High-Purity Aluminium Foil Used in Latest Aluminium Battery Research

Researchers at the Swedish University of Agricultural Sciences (SLU), working with collaborators at Umeå University, the University of Oulu, IMT Mines Albi and the Digital University Kerala, have published new findings in Batteries & Supercaps (2026) demonstrating how engineered pore structure improves the long-term stability of aluminium-ion batteries.

Latest Aluminium-Ion Battery Research from SLU and International Partners

For cell assembly and electrochemical testing, the team used high-purity aluminium foil (≥99.999%, 0.25 mm thickness) supplied by Advent Research Materials Ltd, UK

This latest study builds on earlier investigations into biomass-derived carbon electrodes, but moves the science forward by systematically tuning pore architecture to optimise performance rather than simply maximising surface area.

The Science Made Simple

Think of the carbon electrode as a network of microscopic channels. If the structure contains too many extremely small pores, it can weaken over time as ions move in and out. If it contains too few small pores, it cannot store enough charge.

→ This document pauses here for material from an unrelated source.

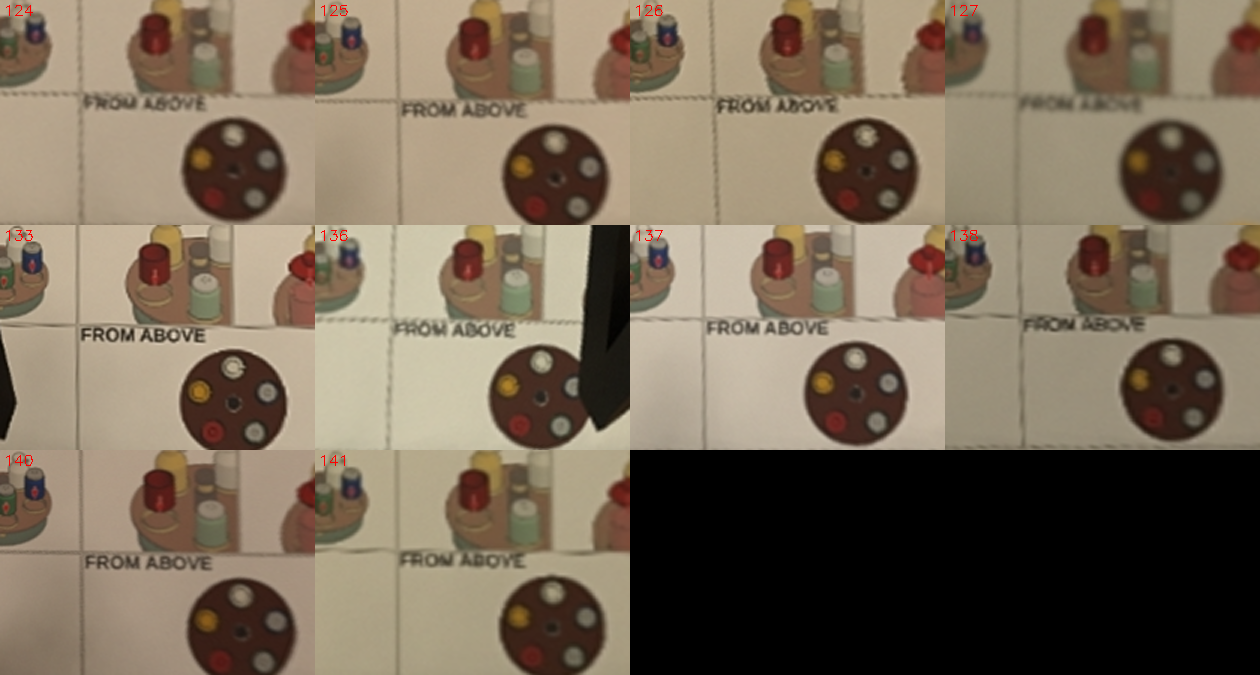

The researchers found that the right balance between small storage pores and larger transport pathways allows aluminium batteries to cycle for longer while maintaining capacity.
Stable, high-purity aluminium foil on the opposite side of the cell ensures those improvements can be measured accurately and consistently.

Why Pore Structure Matters in Aluminium-Ion Batteries

Aluminium batteries are being explored as an alternative to lithium-ion systems because aluminium is abundant, low cost and capable of transferring three electrons per ion. The theoretical capacity is high. Achieving stable practical performance, however, depends heavily on cathode design.

In this work, birch sawmill waste was carbonised and chemically activated to create porous carbon cathodes. Instead of assuming that more aggressive activation produces better results, the researchers compared different activation levels and analysed how micro- and mesopore balance affects ion transport and long-term cycling.

The optimised material delivered around 140 mAh g⁻¹ at low current density and retained 86 mAh g⁻¹ after 5700 cycles at 1 A g⁻¹. Detailed impedance, Raman and post-cycling SEM analysis confirmed that a balanced pore network preserved structural integrity over thousands of cycles, while excessive microporosity led to degradation.

For research teams developing aluminium-ion systems, this provides practical guidance on how hierarchical porosity influences durability and electrochemical stability.

The Role of High-Purity Aluminium Foil in Battery Testing

In laboratory battery development, anode quality must not introduce variability. The study specifies aluminium foil of ≥99.999% purity and 0.25 mm thickness, supplied by Advent Research Materials.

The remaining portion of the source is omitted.